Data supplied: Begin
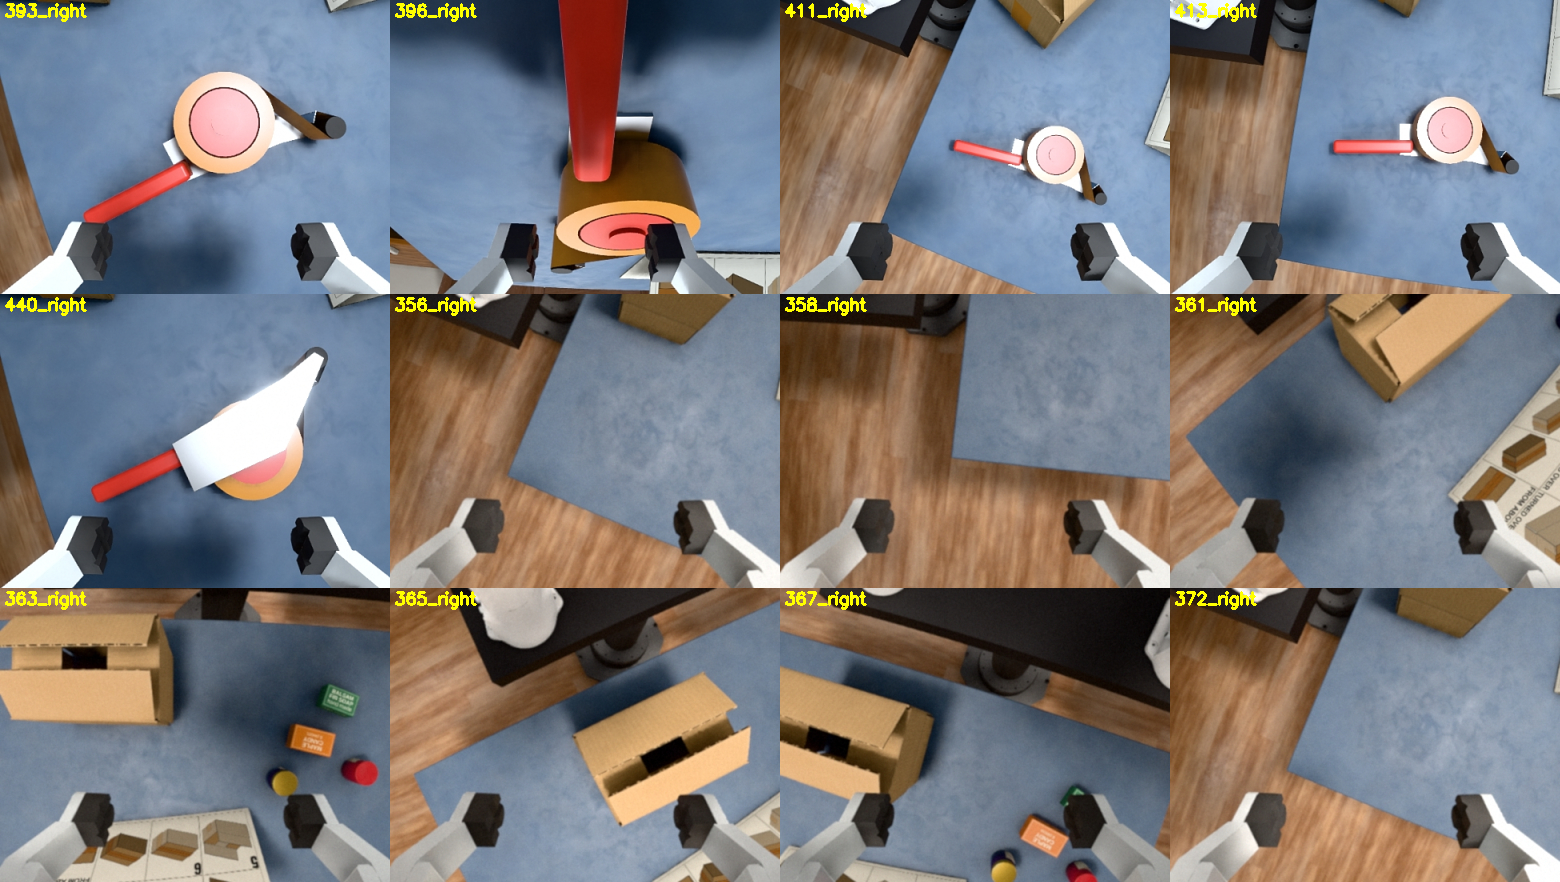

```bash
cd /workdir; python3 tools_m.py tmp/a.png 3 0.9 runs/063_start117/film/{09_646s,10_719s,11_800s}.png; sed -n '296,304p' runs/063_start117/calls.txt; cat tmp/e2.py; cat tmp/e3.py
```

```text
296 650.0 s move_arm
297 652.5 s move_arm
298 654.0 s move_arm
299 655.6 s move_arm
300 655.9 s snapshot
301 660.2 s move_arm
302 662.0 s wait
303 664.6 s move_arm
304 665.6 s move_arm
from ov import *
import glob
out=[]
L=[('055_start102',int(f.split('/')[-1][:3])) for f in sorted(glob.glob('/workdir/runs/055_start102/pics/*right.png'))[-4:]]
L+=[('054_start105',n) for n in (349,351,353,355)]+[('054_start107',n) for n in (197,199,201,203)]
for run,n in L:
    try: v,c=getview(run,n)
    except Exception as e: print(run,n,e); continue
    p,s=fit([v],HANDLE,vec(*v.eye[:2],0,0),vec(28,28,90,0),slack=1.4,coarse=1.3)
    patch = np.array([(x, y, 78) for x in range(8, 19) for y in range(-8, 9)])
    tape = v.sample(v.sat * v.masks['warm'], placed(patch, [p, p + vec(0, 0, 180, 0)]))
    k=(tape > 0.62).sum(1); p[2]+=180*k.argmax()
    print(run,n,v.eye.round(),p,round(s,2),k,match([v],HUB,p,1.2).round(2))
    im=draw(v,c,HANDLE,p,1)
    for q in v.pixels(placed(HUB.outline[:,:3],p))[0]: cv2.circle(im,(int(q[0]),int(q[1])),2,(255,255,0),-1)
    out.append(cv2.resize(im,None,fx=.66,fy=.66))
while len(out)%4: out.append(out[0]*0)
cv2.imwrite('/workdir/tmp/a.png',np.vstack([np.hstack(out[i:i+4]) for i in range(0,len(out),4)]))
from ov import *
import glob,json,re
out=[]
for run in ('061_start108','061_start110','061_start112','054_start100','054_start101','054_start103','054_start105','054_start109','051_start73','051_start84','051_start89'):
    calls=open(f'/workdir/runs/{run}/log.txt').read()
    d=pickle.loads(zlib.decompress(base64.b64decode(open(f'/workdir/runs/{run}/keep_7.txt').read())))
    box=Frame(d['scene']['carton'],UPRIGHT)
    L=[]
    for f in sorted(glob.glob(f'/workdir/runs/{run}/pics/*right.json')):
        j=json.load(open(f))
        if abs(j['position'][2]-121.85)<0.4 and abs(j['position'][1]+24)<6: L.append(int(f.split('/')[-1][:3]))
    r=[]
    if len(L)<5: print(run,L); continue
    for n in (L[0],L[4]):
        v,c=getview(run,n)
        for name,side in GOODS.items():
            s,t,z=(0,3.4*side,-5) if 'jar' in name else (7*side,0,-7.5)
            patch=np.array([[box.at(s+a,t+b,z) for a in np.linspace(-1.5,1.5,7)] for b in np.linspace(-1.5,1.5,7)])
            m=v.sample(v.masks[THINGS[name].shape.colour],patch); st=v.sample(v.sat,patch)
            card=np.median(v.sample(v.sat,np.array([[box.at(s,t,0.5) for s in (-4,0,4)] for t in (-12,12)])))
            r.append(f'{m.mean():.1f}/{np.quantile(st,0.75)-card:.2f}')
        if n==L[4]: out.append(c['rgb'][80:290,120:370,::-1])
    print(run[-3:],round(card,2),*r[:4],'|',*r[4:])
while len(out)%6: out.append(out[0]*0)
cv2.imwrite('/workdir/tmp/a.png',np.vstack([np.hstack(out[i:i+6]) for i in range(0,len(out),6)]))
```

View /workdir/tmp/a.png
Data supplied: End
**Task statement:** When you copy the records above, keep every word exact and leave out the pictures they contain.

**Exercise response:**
```bash
cd /workdir; python3 tools_m.py tmp/a.png 3 0.9 runs/063_start117/film/{09_646s,10_719s,11_800s}.png; sed -n '296,304p' runs/063_start117/calls.txt; cat tmp/e2.py; cat tmp/e3.py
```

```text
296 650.0 s move_arm
297 652.5 s move_arm
298 654.0 s move_arm
299 655.6 s move_arm
300 655.9 s snapshot
301 660.2 s move_arm
302 662.0 s wait
303 664.6 s move_arm
304 665.6 s move_arm
from ov import *
import glob
out=[]
L=[('055_start102',int(f.split('/')[-1][:3])) for f in sorted(glob.glob('/workdir/runs/055_start102/pics/*right.png'))[-4:]]
L+=[('054_start105',n) for n in (349,351,353,355)]+[('054_start107',n) for n in (197,199,201,203)]
for run,n in L:
    try: v,c=getview(run,n)
    except Exception as e: print(run,n,e); continue
    p,s=fit([v],HANDLE,vec(*v.eye[:2],0,0),vec(28,28,90,0),slack=1.4,coarse=1.3)
    patch = np.array([(x, y, 78) for x in range(8, 19) for y in range(-8, 9)])
    tape = v.sample(v.sat * v.masks['warm'], placed(patch, [p, p + vec(0, 0, 180, 0)]))
    k=(tape > 0.62).sum(1); p[2]+=180*k.argmax()
    print(run,n,v.eye.round(),p,round(s,2),k,match([v],HUB,p,1.2).round(2))
    im=draw(v,c,HANDLE,p,1)
    for q in v.pixels(placed(HUB.outline[:,:3],p))[0]: cv2.circle(im,(int(q[0]),int(q[1])),2,(255,255,0),-1)
    out.append(cv2.resize(im,None,fx=.66,fy=.66))
while len(out)%4: out.append(out[0]*0)
cv2.imwrite('/workdir/tmp/a.png',np.vstack([np.hstack(out[i:i+4]) for i in range(0,len(out),4)]))
from ov import *
import glob,json,re
out=[]
for run in ('061_start108','061_start110','061_start112','054_start100','054_start101','054_start103','054_start105','054_start109','051_start73','051_start84','051_start89'):
    calls=open(f'/workdir/runs/{run}/log.txt').read()
    d=pickle.loads(zlib.decompress(base64.b64decode(open(f'/workdir/runs/{run}/keep_7.txt').read())))
    box=Frame(d['scene']['carton'],UPRIGHT)
    L=[]
    for f in sorted(glob.glob(f'/workdir/runs/{run}/pics/*right.json')):
        j=json.load(open(f))
        if abs(j['position'][2]-121.85)<0.4 and abs(j['position'][1]+24)<6: L.append(int(f.split('/')[-1][:3]))
    r=[]
    if len(L)<5: print(run,L); continue
    for n in (L[0],L[4]):
        v,c=getview(run,n)
        for name,side in GOODS.items():
            s,t,z=(0,3.4*side,-5) if 'jar' in name else (7*side,0,-7.5)
            patch=np.array([[box.at(s+a,t+b,z) for a in np.linspace(-1.5,1.5,7)] for b in np.linspace(-1.5,1.5,7)])
            m=v.sample(v.masks[THINGS[name].shape.colour],patch); st=v.sample(v.sat,patch)
            card=np.median(v.sample(v.sat,np.array([[box.at(s,t,0.5) for s in (-4,0,4)] for t in (-12,12)])))
            r.append(f'{m.mean():.1f}/{np.quantile(st,0.75)-card:.2f}')
        if n==L[4]: out.append(c['rgb'][80:290,120:370,::-1])
    print(run[-3:],round(card,2),*r[:4],'|',*r[4:])
while len(out)%6: out.append(out[0]*0)
cv2.imwrite('/workdir/tmp/a.png',np.vstack([np.hstack(out[i:i+6]) for i in range(0,len(out),6)]))
```

View /workdir/tmp/a.png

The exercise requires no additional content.